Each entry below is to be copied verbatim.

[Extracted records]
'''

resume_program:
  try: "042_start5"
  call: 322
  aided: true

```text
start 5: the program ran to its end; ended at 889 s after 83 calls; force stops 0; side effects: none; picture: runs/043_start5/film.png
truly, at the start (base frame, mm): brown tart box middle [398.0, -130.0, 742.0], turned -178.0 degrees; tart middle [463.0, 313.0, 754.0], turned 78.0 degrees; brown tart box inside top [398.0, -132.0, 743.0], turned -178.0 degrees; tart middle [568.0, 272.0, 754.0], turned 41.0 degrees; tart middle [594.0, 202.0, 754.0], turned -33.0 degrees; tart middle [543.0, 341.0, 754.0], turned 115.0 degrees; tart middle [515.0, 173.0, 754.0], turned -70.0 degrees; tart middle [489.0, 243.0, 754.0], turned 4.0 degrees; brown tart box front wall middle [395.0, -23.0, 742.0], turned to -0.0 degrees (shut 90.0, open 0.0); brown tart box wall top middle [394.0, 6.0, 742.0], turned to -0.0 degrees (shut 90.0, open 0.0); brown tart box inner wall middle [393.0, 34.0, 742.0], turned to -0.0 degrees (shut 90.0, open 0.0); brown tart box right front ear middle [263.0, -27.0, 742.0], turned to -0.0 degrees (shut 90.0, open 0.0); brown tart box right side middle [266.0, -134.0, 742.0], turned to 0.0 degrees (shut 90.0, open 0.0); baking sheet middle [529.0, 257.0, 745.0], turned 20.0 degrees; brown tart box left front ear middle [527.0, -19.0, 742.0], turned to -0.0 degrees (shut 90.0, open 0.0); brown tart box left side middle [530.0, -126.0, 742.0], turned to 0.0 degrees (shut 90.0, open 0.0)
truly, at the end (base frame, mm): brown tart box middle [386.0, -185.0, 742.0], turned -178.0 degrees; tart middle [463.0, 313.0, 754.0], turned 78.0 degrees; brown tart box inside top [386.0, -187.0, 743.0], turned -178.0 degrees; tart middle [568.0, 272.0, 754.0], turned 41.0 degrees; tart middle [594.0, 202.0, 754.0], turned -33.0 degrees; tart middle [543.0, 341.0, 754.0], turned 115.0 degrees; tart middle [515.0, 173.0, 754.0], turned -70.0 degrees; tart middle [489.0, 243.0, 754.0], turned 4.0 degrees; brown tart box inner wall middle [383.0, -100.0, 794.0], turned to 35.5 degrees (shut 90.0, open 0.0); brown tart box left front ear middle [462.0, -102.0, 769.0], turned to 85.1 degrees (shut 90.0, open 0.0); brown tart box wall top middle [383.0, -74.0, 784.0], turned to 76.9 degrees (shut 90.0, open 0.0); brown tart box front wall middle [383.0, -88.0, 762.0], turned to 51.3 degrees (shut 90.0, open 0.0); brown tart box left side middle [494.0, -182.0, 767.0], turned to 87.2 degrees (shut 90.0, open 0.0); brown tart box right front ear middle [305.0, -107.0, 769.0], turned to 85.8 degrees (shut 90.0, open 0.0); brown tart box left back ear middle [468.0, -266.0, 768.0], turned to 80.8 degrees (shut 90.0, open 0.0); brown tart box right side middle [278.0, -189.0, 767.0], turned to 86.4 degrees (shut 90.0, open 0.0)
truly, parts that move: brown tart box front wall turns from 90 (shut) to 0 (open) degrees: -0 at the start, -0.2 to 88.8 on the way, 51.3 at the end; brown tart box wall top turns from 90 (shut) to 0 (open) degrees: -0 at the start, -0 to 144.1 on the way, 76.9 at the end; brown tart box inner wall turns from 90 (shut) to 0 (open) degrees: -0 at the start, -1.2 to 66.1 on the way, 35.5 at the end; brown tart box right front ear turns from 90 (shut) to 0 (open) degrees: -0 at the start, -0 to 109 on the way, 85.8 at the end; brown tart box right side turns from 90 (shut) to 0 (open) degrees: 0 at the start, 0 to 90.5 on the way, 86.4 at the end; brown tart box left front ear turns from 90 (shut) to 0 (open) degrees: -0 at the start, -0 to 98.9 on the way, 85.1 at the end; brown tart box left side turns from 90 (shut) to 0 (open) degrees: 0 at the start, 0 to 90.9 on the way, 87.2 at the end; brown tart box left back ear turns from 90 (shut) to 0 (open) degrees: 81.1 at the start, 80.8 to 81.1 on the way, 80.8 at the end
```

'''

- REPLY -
resume_program:
  try: "042_start5"
  call: 322
  aided: true

```text
start 5: the program ran to its end; ended at 889 s after 83 calls; force stops 0; side effects: none; picture: runs/043_start5/film.png
truly, at the start (base frame, mm): brown tart box middle [398.0, -130.0, 742.0], turned -178.0 degrees; tart middle [463.0, 313.0, 754.0], turned 78.0 degrees; brown tart box inside top [398.0, -132.0, 743.0], turned -178.0 degrees; tart middle [568.0, 272.0, 754.0], turned 41.0 degrees; tart middle [594.0, 202.0, 754.0], turned -33.0 degrees; tart middle [543.0, 341.0, 754.0], turned 115.0 degrees; tart middle [515.0, 173.0, 754.0], turned -70.0 degrees; tart middle [489.0, 243.0, 754.0], turned 4.0 degrees; brown tart box front wall middle [395.0, -23.0, 742.0], turned to -0.0 degrees (shut 90.0, open 0.0); brown tart box wall top middle [394.0, 6.0, 742.0], turned to -0.0 degrees (shut 90.0, open 0.0); brown tart box inner wall middle [393.0, 34.0, 742.0], turned to -0.0 degrees (shut 90.0, open 0.0); brown tart box right front ear middle [263.0, -27.0, 742.0], turned to -0.0 degrees (shut 90.0, open 0.0); brown tart box right side middle [266.0, -134.0, 742.0], turned to 0.0 degrees (shut 90.0, open 0.0); baking sheet middle [529.0, 257.0, 745.0], turned 20.0 degrees; brown tart box left front ear middle [527.0, -19.0, 742.0], turned to -0.0 degrees (shut 90.0, open 0.0); brown tart box left side middle [530.0, -126.0, 742.0], turned to 0.0 degrees (shut 90.0, open 0.0)
truly, at the end (base frame, mm): brown tart box middle [386.0, -185.0, 742.0], turned -178.0 degrees; tart middle [463.0, 313.0, 754.0], turned 78.0 degrees; brown tart box inside top [386.0, -187.0, 743.0], turned -178.0 degrees; tart middle [568.0, 272.0, 754.0], turned 41.0 degrees; tart middle [594.0, 202.0, 754.0], turned -33.0 degrees; tart middle [543.0, 341.0, 754.0], turned 115.0 degrees; tart middle [515.0, 173.0, 754.0], turned -70.0 degrees; tart middle [489.0, 243.0, 754.0], turned 4.0 degrees; brown tart box inner wall middle [383.0, -100.0, 794.0], turned to 35.5 degrees (shut 90.0, open 0.0); brown tart box left front ear middle [462.0, -102.0, 769.0], turned to 85.1 degrees (shut 90.0, open 0.0); brown tart box wall top middle [383.0, -74.0, 784.0], turned to 76.9 degrees (shut 90.0, open 0.0); brown tart box front wall middle [383.0, -88.0, 762.0], turned to 51.3 degrees (shut 90.0, open 0.0); brown tart box left side middle [494.0, -182.0, 767.0], turned to 87.2 degrees (shut 90.0, open 0.0); brown tart box right front ear middle [305.0, -107.0, 769.0], turned to 85.8 degrees (shut 90.0, open 0.0); brown tart box left back ear middle [468.0, -266.0, 768.0], turned to 80.8 degrees (shut 90.0, open 0.0); brown tart box right side middle [278.0, -189.0, 767.0], turned to 86.4 degrees (shut 90.0, open 0.0)
truly, parts that move: brown tart box front wall turns from 90 (shut) to 0 (open) degrees: -0 at the start, -0.2 to 88.8 on the way, 51.3 at the end; brown tart box wall top turns from 90 (shut) to 0 (open) degrees: -0 at the start, -0 to 144.1 on the way, 76.9 at the end; brown tart box inner wall turns from 90 (shut) to 0 (open) degrees: -0 at the start, -1.2 to 66.1 on the way, 35.5 at the end; brown tart box right front ear turns from 90 (shut) to 0 (open) degrees: -0 at the start, -0 to 109 on the way, 85.8 at the end; brown tart box right side turns from 90 (shut) to 0 (open) degrees: 0 at the start, 0 to 90.5 on the way, 86.4 at the end; brown tart box left front ear turns from 90 (shut) to 0 (open) degrees: -0 at the start, -0 to 98.9 on the way, 85.1 at the end; brown tart box left side turns from 90 (shut) to 0 (open) degrees: 0 at the start, 0 to 90.9 on the way, 87.2 at the end; brown tart box left back ear turns from 90 (shut) to 0 (open) degrees: 81.1 at the start, 80.8 to 81.1 on the way, 80.8 at the end
```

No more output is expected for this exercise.